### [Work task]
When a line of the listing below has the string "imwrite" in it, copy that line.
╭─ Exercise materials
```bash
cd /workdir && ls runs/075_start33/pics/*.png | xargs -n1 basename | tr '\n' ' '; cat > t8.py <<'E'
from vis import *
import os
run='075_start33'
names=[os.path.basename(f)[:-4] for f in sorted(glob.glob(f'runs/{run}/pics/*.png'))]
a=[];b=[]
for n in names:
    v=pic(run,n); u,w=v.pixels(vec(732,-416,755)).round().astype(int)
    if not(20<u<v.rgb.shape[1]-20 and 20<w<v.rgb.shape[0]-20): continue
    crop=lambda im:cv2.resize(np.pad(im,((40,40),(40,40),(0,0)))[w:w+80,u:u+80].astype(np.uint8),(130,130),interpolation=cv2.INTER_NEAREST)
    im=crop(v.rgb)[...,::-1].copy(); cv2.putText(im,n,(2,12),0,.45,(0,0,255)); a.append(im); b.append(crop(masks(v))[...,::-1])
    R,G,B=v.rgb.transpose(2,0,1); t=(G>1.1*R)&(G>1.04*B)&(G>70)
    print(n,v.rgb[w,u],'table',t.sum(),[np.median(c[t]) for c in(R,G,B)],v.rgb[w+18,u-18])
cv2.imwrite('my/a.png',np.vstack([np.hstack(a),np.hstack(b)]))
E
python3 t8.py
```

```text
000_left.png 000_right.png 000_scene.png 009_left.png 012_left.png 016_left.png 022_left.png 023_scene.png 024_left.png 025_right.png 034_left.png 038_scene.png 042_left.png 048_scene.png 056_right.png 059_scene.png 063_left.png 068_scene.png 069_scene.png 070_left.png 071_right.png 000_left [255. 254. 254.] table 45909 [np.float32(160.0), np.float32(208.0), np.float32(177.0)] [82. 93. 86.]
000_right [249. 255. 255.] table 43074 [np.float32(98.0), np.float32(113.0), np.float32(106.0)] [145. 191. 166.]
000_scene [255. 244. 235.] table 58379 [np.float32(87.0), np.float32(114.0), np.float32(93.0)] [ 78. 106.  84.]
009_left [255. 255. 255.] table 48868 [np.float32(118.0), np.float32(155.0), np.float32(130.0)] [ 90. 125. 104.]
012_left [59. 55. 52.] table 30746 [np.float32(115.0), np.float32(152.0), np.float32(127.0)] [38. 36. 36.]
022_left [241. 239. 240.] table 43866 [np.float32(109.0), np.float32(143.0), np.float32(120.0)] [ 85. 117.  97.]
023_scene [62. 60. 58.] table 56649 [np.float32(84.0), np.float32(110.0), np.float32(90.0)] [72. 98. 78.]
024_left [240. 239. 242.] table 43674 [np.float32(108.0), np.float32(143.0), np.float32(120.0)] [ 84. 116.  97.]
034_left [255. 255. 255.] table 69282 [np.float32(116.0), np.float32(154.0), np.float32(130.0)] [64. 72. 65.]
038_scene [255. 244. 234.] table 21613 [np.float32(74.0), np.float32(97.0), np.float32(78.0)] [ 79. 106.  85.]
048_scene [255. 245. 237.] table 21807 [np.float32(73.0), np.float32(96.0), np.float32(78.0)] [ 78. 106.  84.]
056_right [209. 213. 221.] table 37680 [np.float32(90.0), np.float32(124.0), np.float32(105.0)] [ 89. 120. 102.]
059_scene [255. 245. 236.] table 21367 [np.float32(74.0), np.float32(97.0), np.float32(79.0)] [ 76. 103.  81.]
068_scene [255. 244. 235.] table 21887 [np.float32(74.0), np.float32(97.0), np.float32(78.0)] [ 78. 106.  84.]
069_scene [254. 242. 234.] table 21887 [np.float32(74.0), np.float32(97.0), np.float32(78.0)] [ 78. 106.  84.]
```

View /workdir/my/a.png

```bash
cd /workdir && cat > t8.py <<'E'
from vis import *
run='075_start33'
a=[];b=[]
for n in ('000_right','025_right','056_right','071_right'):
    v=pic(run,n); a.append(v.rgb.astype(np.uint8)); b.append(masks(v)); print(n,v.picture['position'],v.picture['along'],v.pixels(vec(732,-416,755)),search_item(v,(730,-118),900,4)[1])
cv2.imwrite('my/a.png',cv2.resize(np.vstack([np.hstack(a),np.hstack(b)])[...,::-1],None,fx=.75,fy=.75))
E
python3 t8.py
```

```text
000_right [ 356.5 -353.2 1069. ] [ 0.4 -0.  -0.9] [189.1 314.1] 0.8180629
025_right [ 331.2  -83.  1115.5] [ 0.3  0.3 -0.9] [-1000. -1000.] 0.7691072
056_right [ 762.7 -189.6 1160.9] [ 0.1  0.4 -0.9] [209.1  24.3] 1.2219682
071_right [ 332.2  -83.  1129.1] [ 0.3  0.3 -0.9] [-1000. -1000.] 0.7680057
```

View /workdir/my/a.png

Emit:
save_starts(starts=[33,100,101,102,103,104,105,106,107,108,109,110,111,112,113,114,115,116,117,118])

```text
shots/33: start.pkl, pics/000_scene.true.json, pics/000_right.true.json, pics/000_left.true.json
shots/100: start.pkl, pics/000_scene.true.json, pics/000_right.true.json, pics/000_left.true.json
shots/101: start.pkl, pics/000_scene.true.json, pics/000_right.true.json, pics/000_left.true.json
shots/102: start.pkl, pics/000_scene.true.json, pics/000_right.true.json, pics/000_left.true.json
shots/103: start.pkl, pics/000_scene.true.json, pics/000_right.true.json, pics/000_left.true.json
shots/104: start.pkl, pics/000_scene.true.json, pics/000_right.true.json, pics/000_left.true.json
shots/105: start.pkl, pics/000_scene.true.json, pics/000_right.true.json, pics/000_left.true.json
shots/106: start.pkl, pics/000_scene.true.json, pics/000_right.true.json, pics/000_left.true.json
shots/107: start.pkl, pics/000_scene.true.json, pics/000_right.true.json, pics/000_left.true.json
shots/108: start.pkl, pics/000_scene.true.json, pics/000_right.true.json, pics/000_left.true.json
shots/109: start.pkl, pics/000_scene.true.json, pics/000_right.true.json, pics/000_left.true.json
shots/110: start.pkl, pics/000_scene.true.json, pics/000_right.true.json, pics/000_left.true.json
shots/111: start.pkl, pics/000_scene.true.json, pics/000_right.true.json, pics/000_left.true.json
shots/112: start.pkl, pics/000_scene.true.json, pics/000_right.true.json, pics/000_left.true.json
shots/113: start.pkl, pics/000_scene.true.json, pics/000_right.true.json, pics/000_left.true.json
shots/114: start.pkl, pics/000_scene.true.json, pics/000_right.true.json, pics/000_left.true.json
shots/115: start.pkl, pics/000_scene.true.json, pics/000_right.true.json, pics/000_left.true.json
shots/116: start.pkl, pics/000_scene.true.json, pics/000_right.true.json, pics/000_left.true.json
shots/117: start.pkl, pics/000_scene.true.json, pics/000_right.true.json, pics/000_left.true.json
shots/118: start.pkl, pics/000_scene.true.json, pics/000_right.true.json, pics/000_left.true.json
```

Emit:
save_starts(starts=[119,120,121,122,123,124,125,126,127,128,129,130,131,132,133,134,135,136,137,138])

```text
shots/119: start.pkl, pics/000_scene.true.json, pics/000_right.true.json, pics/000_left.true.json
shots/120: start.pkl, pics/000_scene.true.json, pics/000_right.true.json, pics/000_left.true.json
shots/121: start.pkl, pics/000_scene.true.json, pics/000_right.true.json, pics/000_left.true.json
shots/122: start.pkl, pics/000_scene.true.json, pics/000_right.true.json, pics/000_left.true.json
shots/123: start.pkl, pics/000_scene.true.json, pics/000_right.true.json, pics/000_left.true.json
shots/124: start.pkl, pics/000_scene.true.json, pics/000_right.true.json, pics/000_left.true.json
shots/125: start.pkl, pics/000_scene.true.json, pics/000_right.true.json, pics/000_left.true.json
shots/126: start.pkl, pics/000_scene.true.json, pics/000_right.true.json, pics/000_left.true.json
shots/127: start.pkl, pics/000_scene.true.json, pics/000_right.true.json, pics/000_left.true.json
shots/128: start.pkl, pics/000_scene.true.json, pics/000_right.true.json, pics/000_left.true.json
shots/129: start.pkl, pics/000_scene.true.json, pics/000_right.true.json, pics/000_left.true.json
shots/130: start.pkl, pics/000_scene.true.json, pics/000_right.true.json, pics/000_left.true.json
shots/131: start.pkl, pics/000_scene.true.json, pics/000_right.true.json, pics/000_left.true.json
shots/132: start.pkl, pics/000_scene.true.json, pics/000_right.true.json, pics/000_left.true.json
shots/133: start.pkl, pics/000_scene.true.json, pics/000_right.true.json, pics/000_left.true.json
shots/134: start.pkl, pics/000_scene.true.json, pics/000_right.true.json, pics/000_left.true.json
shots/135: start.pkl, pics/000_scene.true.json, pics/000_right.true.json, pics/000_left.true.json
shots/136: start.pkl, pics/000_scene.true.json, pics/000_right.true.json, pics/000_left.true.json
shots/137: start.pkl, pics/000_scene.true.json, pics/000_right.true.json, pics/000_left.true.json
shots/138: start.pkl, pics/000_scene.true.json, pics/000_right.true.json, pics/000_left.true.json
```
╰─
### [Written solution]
cv2.imwrite('my/a.png',np.vstack([np.hstack(a),np.hstack(b)]))
cv2.imwrite('my/a.png',cv2.resize(np.vstack([np.hstack(a),np.hstack(b)])[...,::-1],None,fx=.75,fy=.75))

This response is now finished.